José Vladimir Nogales
Toda la artillería de Néstor Clausen apenas alcanzó para tumbar a un tierno Real Potosí (compuesto por juveniles), que se defendió con orgullo y que bien pudo sobrevivir a la caótica marejada roja. Wilstermann no supera la presión a la que le somete el Capriles, que se engulle a su propio hijo. Y menos mal que la sagacidad de Ramallo y un espectacular bombazo de Berodia le permitieron arribar a una victoria (2-1) que, en buena teoría, se presumía más holgada.
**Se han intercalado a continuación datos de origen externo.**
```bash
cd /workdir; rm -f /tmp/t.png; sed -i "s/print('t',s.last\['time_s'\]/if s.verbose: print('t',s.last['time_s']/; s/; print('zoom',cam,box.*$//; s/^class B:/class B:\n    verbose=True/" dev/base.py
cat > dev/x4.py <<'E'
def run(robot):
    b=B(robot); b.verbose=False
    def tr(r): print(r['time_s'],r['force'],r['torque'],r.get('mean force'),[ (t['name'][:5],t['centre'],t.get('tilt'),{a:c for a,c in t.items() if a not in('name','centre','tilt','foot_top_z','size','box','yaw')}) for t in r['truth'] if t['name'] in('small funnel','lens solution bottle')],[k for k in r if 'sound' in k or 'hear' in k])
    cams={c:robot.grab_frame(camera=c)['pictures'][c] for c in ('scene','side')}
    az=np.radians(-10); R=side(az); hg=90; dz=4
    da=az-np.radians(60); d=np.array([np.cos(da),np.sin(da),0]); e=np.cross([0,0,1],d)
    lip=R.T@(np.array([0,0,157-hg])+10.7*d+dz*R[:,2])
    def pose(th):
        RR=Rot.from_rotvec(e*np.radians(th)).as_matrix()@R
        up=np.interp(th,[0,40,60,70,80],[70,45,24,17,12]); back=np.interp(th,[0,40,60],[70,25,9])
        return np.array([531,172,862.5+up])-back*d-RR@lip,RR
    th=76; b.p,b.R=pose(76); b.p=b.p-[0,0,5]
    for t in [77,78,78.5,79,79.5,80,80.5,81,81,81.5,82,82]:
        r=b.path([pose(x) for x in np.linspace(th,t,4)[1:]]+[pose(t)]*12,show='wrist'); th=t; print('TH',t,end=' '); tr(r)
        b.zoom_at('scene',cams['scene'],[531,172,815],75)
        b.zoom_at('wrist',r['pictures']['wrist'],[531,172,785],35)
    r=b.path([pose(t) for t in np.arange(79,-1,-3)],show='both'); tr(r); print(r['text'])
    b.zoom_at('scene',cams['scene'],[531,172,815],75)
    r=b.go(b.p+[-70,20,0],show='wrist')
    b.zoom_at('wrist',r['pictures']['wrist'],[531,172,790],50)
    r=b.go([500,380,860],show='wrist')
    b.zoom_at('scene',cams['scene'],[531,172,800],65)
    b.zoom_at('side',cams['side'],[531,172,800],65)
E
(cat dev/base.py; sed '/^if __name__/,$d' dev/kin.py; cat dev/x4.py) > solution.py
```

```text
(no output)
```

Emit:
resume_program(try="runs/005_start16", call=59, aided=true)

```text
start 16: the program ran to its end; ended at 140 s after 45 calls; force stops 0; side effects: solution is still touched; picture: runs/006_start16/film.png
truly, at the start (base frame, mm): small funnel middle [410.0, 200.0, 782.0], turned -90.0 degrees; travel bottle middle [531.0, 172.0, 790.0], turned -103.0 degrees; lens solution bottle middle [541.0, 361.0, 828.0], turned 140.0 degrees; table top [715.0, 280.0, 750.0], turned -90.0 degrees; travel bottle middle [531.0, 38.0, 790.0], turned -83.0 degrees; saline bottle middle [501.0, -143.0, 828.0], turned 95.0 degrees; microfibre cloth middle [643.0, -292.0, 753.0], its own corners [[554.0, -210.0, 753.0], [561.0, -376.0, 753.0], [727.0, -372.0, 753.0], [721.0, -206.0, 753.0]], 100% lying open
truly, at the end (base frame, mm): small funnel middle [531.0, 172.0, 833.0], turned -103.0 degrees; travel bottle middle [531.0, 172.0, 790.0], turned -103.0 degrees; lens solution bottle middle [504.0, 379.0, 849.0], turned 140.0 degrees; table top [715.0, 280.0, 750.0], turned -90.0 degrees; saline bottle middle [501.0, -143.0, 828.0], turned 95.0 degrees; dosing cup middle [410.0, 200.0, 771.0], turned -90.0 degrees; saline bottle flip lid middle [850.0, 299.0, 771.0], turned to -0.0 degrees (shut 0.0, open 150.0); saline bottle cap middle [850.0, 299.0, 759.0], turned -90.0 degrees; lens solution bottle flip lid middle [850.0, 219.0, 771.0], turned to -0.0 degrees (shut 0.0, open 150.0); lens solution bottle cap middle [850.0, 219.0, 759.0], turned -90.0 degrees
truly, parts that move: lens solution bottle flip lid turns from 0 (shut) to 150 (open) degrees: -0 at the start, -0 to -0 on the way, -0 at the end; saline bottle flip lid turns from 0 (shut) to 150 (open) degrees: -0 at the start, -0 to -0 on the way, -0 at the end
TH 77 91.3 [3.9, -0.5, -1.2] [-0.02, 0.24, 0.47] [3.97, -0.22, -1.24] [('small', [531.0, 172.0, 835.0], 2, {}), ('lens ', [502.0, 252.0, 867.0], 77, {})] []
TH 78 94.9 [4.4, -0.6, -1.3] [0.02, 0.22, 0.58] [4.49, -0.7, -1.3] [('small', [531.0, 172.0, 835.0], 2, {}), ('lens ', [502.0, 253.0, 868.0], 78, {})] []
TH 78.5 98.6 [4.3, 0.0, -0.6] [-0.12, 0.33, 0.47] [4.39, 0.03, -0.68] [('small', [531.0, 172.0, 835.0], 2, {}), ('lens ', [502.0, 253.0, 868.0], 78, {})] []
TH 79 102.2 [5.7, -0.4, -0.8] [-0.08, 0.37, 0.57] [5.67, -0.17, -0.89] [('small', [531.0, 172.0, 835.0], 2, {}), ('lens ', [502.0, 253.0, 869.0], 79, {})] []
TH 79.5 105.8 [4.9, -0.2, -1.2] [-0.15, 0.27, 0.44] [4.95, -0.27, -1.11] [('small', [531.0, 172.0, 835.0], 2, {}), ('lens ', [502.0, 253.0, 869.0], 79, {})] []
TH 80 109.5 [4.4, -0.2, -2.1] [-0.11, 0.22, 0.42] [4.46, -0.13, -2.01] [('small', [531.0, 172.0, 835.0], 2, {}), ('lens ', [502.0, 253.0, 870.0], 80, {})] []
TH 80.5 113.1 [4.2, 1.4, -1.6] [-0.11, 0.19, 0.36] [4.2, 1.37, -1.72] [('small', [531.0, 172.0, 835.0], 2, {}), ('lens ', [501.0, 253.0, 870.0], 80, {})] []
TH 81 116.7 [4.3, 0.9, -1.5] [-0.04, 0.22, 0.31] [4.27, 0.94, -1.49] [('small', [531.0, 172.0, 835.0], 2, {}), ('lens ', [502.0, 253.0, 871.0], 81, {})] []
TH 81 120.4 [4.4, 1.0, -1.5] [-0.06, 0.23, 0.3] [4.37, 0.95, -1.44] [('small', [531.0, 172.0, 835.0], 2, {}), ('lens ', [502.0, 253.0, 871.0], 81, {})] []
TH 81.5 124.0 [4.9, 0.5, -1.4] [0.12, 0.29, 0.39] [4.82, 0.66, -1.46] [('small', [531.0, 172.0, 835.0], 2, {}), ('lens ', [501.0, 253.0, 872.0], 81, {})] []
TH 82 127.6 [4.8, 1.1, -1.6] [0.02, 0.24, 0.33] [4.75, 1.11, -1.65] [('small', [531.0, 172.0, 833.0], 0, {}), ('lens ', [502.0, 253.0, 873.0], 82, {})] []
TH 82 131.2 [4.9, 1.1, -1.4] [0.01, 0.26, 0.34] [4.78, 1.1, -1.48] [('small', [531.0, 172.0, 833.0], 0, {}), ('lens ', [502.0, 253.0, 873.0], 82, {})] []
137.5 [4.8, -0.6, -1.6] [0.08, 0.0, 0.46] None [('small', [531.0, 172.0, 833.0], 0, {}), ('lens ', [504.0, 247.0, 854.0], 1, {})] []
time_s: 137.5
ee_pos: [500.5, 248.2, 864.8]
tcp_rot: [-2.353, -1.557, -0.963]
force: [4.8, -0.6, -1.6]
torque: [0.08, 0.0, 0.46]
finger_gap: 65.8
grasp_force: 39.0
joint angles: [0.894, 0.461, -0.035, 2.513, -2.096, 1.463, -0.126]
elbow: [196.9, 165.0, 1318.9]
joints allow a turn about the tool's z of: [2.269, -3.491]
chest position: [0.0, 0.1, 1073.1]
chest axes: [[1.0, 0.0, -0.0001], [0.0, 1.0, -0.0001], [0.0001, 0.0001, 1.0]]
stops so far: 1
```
Está tuerto Wilstermann, que vuelca toda su calidad por la orilla izquierda. Llega a cavar surcos por esa banda de tanto como Romero (después Aparicio) y Medina se encargan de cabalgar por ella. Este sábado fue una exageración. Una pesadez incluso que impedía toda capacidad de sorpresa. Sobre todo, porque Romero, que desbordó muy a menudo, acabó saturado de balón y de oportunidades. En la tendencia abundó Berodia, escasamente preciso en la ocasión, haciendo valer su condición de zurdo. En el otro lado, el vacío. Quero, sin espacios para explotar, era invisible. Y en cuanto a Christian Vargas, de tanto insistirle Clausen que debe priorizar la defensa, ya no hace otra cosa.

UN MURO

Real Potosí sólo tuvo que atrincherarse en su zona. Y esperar. Le iba bien mientras el resultado no se moviera. Víctor Zwenger, técnico visitante, dejó su marca en el sólido diseño de su equipo. Plantó una defensa de cuatro que, al momento de sacar la pelota, soltaba a los laterales y abría a los centrales sobre la banda, encomendando el balón a Garnika (medio centro) para salir con fluidez. También aplicó una fuerte presión sobre el centro, con el cometido permanente de frenar a Berodia, que suele lucirse cuando dispone de soltura. En el ataque, Zwenger pegó a Campos y Girard a los extremos sin que hubiera nadie en el medio que pudiera rematar sus centros. Es decir, jugó sin delantero centro, papel reservado de alguna manera a Peredo, que llegaría desde la media punta. Aunque no llegó.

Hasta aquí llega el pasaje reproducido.